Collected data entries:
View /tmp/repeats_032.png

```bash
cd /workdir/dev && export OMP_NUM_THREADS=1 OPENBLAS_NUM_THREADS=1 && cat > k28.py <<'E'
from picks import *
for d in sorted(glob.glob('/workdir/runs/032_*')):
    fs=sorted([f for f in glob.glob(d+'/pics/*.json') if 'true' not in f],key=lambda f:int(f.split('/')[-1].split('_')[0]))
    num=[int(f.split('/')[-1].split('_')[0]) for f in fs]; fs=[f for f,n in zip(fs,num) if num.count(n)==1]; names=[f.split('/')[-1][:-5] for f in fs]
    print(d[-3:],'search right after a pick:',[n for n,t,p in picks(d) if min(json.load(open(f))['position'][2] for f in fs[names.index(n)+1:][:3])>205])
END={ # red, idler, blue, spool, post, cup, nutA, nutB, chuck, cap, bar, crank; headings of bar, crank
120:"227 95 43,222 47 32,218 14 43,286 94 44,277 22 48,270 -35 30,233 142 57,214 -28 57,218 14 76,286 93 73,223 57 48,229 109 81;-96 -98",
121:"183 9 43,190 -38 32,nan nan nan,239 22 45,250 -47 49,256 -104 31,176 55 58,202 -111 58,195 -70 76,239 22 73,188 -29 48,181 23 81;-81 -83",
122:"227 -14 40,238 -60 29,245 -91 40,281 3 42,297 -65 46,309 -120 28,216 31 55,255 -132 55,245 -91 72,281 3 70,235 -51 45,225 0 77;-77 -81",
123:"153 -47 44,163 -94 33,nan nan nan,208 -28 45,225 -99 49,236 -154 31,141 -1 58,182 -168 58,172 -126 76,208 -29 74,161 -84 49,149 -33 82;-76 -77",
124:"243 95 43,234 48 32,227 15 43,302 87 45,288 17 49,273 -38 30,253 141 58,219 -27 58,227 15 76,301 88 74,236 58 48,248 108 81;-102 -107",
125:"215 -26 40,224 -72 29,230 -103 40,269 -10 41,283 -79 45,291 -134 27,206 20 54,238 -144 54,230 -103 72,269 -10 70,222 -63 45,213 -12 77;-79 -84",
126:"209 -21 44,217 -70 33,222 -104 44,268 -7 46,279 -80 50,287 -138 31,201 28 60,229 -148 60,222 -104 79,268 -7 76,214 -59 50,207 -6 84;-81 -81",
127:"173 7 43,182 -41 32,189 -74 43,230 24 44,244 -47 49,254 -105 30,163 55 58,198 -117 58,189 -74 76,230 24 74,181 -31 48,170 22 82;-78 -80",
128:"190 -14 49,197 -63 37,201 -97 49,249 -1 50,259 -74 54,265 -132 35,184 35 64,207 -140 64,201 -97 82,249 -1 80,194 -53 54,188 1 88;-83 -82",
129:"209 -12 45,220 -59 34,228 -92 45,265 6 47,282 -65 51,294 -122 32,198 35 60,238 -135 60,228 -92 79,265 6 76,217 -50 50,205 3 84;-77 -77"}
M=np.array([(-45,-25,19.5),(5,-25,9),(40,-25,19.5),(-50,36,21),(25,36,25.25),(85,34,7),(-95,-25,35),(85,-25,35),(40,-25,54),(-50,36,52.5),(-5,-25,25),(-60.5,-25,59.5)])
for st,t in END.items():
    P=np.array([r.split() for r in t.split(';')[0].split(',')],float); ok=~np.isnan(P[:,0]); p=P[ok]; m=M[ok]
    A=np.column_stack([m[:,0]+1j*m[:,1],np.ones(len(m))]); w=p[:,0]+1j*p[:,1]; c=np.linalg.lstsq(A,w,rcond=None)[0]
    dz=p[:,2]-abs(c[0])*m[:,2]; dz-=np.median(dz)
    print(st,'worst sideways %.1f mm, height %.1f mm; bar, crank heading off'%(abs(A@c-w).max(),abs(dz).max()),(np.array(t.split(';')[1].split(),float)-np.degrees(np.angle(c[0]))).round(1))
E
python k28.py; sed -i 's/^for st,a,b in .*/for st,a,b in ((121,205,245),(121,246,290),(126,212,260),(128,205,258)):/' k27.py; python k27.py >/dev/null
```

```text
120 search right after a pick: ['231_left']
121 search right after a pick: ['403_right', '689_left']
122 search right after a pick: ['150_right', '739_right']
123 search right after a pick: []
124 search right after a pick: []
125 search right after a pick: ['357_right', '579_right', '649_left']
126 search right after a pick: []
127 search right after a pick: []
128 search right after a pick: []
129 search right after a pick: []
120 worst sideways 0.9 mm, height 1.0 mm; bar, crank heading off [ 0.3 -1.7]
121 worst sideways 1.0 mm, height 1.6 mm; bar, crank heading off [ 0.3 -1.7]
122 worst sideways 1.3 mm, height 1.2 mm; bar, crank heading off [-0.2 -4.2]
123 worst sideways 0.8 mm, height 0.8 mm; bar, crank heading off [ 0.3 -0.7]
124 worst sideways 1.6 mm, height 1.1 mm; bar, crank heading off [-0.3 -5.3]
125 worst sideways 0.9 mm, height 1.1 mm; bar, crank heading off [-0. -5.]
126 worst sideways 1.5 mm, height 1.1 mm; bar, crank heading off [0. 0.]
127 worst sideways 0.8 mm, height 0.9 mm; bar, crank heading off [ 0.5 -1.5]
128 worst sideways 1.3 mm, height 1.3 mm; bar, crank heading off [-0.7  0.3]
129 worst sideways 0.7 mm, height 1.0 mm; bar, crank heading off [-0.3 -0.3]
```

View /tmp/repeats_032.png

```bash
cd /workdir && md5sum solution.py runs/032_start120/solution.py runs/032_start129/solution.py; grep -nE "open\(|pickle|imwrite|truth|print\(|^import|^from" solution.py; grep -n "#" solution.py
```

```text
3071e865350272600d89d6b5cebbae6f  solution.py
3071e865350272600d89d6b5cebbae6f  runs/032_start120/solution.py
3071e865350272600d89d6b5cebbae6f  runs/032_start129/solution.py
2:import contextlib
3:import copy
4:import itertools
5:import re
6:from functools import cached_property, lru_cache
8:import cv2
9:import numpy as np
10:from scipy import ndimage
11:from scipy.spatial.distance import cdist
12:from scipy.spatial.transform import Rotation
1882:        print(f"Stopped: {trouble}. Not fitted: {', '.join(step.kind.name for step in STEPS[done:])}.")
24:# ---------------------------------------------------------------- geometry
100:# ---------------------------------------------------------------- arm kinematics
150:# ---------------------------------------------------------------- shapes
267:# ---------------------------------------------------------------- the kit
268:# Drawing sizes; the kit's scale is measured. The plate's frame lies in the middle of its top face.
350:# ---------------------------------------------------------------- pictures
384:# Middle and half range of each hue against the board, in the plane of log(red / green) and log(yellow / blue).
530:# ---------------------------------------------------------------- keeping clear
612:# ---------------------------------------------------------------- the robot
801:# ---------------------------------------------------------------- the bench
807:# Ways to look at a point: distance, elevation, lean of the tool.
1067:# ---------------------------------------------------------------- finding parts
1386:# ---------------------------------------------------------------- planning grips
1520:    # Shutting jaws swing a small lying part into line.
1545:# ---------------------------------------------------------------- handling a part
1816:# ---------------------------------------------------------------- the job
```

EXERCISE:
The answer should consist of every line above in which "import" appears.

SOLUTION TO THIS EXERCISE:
from picks import *
cd /workdir && md5sum solution.py runs/032_start120/solution.py runs/032_start129/solution.py; grep -nE "open\(|pickle|imwrite|truth|print\(|^import|^from" solution.py; grep -n "#" solution.py
2:import contextlib
3:import copy
4:import itertools
5:import re
6:from functools import cached_property, lru_cache
8:import cv2
9:import numpy as np
10:from scipy import ndimage
11:from scipy.spatial.distance import cdist
12:from scipy.spatial.transform import Rotation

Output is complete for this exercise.